A physiology-based approach to a patient with hyperkalemic renal tubular acidosis

Abstract

Hyperkalemic renal tubular acidosis is a non-anion gap metabolic acidosis that invariably indicates an abnormality in potassium, ammonium, and hydrogen ion secretion. In clinical practice, it is usually attributed to real or apparent hypoaldosteronism caused by diseases or drug toxicity. We describe a 54-year-old liver transplant patient that was admitted with flaccid muscle weakness associated with plasma potassium level of 9.25 mEq/L. Additional investigation revealed type 4 renal tubular acidosis and marked hypomagnesemia with high fractional excretion of magnesium. Relevant past medical history included a recent diagnosis of Paracoccidioidomycosis, a systemic fungal infection that is endemic in some parts of South America, and his outpatient medications contained trimethoprim-sulfamethoxazole, tacrolimus, and propranolol. In the present acid-base and electrolyte case study, we discuss a clinical approach for the diagnosis of hyperkalemic renal tubular acidosis and review the pathophysiology of this disorder.

Figure 1. (A) Pretreatment electrocardiogram with peaked T-waves, flattening of the P-wave, prolonged PR interval, and widening of the QRS complex. (B) Post-treatment electrocardiogram with normalization of T-waves, PR, and QRS intervals.

Figure 2. Interaction between potassium and proton excretion and ammoniagenesis. Sodium reabsorption by ENAC transporter in principal cells, driven by Na⁺/K⁺-ATPase, creates a lumen-negative transepithelial voltage that is critical for potassium (by ROMK) and proton (By H-ATPase) excretion in the collecting duct (CD). The excretion of H⁺ also requires the ammonia buffer that prevents a marked drop in urinary pH. Ammonia is produced in the proximal cells from glutamine and reaches tubular fluid as NH₄ ⁺. After, it is reabsorbed in the thick ascending limb to the interstitium and then is secreted as NH₃ into the CD by α-intercalated cells in parallel with the H⁺. Aldosterone (ALDO) is a pivot in these processes, stimulating both sodium reabsorption and ammoniagenesis. Impairment of the ENAC activity and/or Na⁺/K⁺-ATPase transporters, reduction of the amount of sodium delivered in CD, and the reduction in ammonia production are the main mechanisms involved in the pathogenesis of type 4 renal tubular acidosis. MR: mineralocorticoid receptor.

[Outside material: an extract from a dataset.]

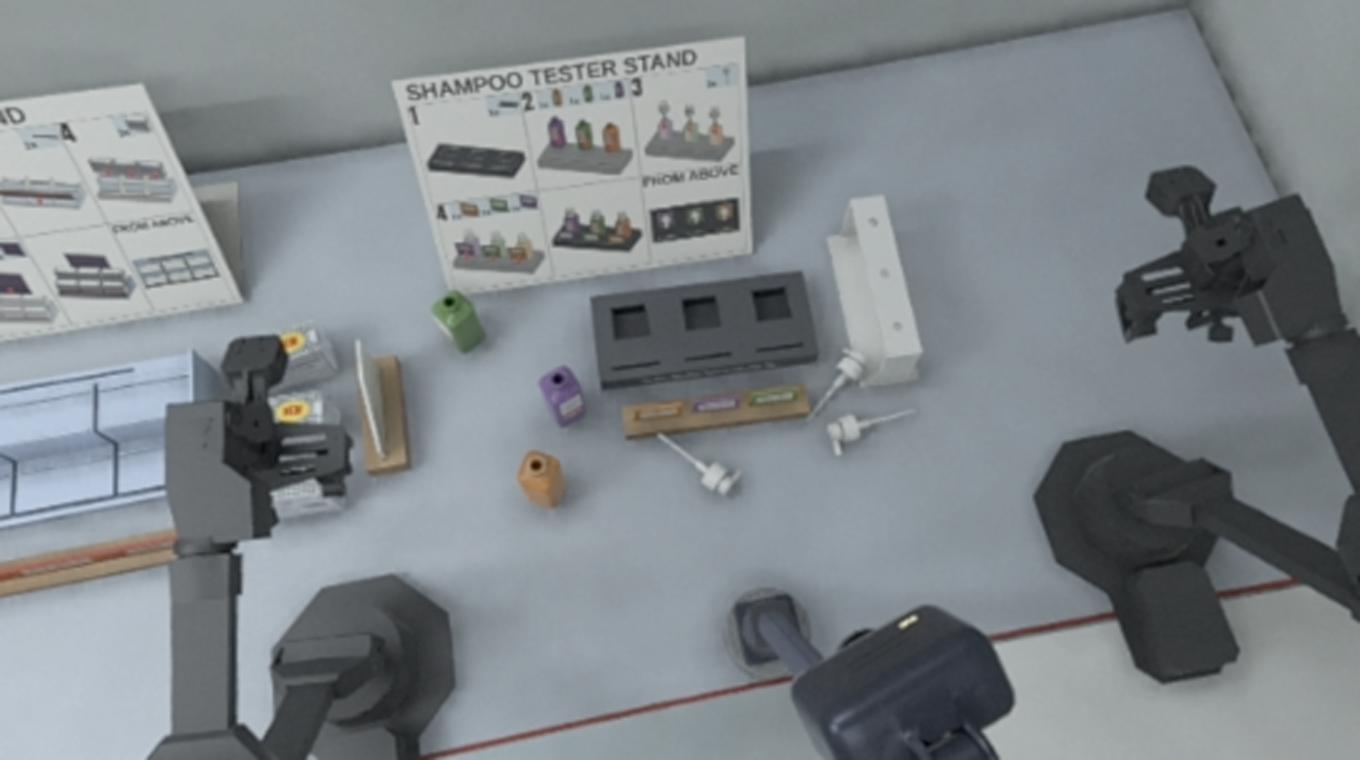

Figure 3. Pathophysiologic classification and etiologies of disorders associated with hyperkalemic hyperchloremic renal tubular acidosis. PHA: pseudohypoaldosteronism; CD: collecting duct; MR: mineralocorticoid receptor. ^a = The voltage defect causes a relative "resistance" to aldosterone in the CD, but does not interfere with its action on ammoniagenesis in the proximal cells; ^b = Others: Hyperkalemia due to these causes may be related to hyporeninemic hypoaldosteronism and/or a direct defect in voltage gradient generation in CD.

Figure 4. Clinical approach to the diagnosis of hyperkalemic RTA based on urine pH. Adapted from reference 1. *Antagonism, reduction or mutation in mineralocorticoid receptor.